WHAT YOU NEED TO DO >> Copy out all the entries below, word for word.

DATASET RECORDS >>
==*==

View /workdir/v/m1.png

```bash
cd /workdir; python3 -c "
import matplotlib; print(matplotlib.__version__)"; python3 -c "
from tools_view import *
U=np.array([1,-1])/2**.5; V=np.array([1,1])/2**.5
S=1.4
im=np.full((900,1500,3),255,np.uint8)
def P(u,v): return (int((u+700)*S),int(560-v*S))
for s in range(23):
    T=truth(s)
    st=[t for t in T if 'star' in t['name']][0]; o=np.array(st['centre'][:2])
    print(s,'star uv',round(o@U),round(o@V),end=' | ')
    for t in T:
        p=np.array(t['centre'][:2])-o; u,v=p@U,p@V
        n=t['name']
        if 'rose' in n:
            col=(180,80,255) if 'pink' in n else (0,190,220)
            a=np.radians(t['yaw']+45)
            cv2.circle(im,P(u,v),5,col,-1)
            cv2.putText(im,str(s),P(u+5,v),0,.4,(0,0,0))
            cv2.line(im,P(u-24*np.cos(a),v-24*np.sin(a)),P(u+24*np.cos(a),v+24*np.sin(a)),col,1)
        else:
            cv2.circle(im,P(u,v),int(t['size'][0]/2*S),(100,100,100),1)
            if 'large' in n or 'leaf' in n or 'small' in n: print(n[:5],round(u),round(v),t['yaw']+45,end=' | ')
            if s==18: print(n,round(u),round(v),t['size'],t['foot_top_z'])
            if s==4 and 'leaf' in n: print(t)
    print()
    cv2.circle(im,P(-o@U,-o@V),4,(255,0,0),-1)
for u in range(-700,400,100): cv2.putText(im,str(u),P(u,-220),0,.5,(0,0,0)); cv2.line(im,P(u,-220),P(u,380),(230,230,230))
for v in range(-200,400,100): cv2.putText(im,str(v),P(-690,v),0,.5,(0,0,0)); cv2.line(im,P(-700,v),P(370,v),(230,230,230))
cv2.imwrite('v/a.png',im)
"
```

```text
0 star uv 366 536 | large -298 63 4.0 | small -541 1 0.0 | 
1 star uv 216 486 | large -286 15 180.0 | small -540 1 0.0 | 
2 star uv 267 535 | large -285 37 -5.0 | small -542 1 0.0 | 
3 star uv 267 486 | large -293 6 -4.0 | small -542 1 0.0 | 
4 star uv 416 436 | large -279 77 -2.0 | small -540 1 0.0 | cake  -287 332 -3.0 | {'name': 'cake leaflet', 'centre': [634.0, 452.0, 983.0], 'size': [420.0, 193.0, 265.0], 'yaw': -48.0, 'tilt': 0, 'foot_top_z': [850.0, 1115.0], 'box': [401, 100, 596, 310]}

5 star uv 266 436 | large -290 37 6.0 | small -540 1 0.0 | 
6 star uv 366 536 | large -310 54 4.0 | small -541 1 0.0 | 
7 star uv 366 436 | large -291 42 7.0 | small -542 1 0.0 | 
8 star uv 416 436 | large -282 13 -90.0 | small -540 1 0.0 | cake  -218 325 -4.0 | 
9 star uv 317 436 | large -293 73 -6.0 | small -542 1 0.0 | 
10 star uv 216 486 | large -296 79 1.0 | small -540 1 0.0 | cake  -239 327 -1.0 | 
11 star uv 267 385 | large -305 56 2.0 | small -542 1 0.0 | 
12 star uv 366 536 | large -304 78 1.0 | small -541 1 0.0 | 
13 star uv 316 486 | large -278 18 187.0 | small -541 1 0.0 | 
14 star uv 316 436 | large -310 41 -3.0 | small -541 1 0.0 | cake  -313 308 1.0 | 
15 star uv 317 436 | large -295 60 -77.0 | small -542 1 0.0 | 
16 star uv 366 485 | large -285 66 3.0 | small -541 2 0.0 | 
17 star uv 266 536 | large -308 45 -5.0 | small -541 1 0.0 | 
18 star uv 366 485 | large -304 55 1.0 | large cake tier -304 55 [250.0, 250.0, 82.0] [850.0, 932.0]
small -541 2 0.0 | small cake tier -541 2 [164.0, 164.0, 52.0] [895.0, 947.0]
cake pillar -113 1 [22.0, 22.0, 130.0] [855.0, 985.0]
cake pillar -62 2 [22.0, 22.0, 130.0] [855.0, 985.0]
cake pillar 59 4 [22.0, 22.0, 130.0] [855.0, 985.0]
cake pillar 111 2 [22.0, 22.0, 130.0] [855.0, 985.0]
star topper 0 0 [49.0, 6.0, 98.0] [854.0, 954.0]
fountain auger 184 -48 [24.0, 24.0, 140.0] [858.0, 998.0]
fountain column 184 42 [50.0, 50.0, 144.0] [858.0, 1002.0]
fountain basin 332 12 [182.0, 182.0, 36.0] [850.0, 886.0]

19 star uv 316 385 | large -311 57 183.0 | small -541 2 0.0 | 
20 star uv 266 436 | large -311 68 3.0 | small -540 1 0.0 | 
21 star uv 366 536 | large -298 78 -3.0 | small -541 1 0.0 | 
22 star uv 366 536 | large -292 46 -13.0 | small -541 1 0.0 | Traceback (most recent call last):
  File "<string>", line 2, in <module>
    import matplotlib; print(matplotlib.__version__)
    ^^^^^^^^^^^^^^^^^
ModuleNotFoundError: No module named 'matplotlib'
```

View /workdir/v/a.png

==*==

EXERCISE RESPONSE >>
View /workdir/v/m1.png

```bash
cd /workdir; python3 -c "
import matplotlib; print(matplotlib.__version__)"; python3 -c "
from tools_view import *
U=np.array([1,-1])/2**.5; V=np.array([1,1])/2**.5
S=1.4
im=np.full((900,1500,3),255,np.uint8)
def P(u,v): return (int((u+700)*S),int(560-v*S))
for s in range(23):
    T=truth(s)
    st=[t for t in T if 'star' in t['name']][0]; o=np.array(st['centre'][:2])
    print(s,'star uv',round(o@U),round(o@V),end=' | ')
    for t in T:
        p=np.array(t['centre'][:2])-o; u,v=p@U,p@V
        n=t['name']
        if 'rose' in n:
            col=(180,80,255) if 'pink' in n else (0,190,220)
            a=np.radians(t['yaw']+45)
            cv2.circle(im,P(u,v),5,col,-1)
            cv2.putText(im,str(s),P(u+5,v),0,.4,(0,0,0))
            cv2.line(im,P(u-24*np.cos(a),v-24*np.sin(a)),P(u+24*np.cos(a),v+24*np.sin(a)),col,1)
        else:
            cv2.circle(im,P(u,v),int(t['size'][0]/2*S),(100,100,100),1)
            if 'large' in n or 'leaf' in n or 'small' in n: print(n[:5],round(u),round(v),t['yaw']+45,end=' | ')
            if s==18: print(n,round(u),round(v),t['size'],t['foot_top_z'])
            if s==4 and 'leaf' in n: print(t)
    print()
    cv2.circle(im,P(-o@U,-o@V),4,(255,0,0),-1)
for u in range(-700,400,100): cv2.putText(im,str(u),P(u,-220),0,.5,(0,0,0)); cv2.line(im,P(u,-220),P(u,380),(230,230,230))
for v in range(-200,400,100): cv2.putText(im,str(v),P(-690,v),0,.5,(0,0,0)); cv2.line(im,P(-700,v),P(370,v),(230,230,230))
cv2.imwrite('v/a.png',im)
"
```

```text
0 star uv 366 536 | large -298 63 4.0 | small -541 1 0.0 | 
1 star uv 216 486 | large -286 15 180.0 | small -540 1 0.0 | 
2 star uv 267 535 | large -285 37 -5.0 | small -542 1 0.0 | 
3 star uv 267 486 | large -293 6 -4.0 | small -542 1 0.0 | 
4 star uv 416 436 | large -279 77 -2.0 | small -540 1 0.0 | cake  -287 332 -3.0 | {'name': 'cake leaflet', 'centre': [634.0, 452.0, 983.0], 'size': [420.0, 193.0, 265.0], 'yaw': -48.0, 'tilt': 0, 'foot_top_z': [850.0, 1115.0], 'box': [401, 100, 596, 310]}

5 star uv 266 436 | large -290 37 6.0 | small -540 1 0.0 | 
6 star uv 366 536 | large -310 54 4.0 | small -541 1 0.0 | 
7 star uv 366 436 | large -291 42 7.0 | small -542 1 0.0 | 
8 star uv 416 436 | large -282 13 -90.0 | small -540 1 0.0 | cake  -218 325 -4.0 | 
9 star uv 317 436 | large -293 73 -6.0 | small -542 1 0.0 | 
10 star uv 216 486 | large -296 79 1.0 | small -540 1 0.0 | cake  -239 327 -1.0 | 
11 star uv 267 385 | large -305 56 2.0 | small -542 1 0.0 | 
12 star uv 366 536 | large -304 78 1.0 | small -541 1 0.0 | 
13 star uv 316 486 | large -278 18 187.0 | small -541 1 0.0 | 
14 star uv 316 436 | large -310 41 -3.0 | small -541 1 0.0 | cake  -313 308 1.0 | 
15 star uv 317 436 | large -295 60 -77.0 | small -542 1 0.0 | 
16 star uv 366 485 | large -285 66 3.0 | small -541 2 0.0 | 
17 star uv 266 536 | large -308 45 -5.0 | small -541 1 0.0 | 
18 star uv 366 485 | large -304 55 1.0 | large cake tier -304 55 [250.0, 250.0, 82.0] [850.0, 932.0]
small -541 2 0.0 | small cake tier -541 2 [164.0, 164.0, 52.0] [895.0, 947.0]
cake pillar -113 1 [22.0, 22.0, 130.0] [855.0, 985.0]
cake pillar -62 2 [22.0, 22.0, 130.0] [855.0, 985.0]
cake pillar 59 4 [22.0, 22.0, 130.0] [855.0, 985.0]
cake pillar 111 2 [22.0, 22.0, 130.0] [855.0, 985.0]
star topper 0 0 [49.0, 6.0, 98.0] [854.0, 954.0]
fountain auger 184 -48 [24.0, 24.0, 140.0] [858.0, 998.0]
fountain column 184 42 [50.0, 50.0, 144.0] [858.0, 1002.0]
fountain basin 332 12 [182.0, 182.0, 36.0] [850.0, 886.0]

19 star uv 316 385 | large -311 57 183.0 | small -541 2 0.0 | 
20 star uv 266 436 | large -311 68 3.0 | small -540 1 0.0 | 
21 star uv 366 536 | large -298 78 -3.0 | small -541 1 0.0 | 
22 star uv 366 536 | large -292 46 -13.0 | small -541 1 0.0 | Traceback (most recent call last):
  File "<string>", line 2, in <module>
    import matplotlib; print(matplotlib.__version__)
    ^^^^^^^^^^^^^^^^^
ModuleNotFoundError: No module named 'matplotlib'
```

View /workdir/v/a.png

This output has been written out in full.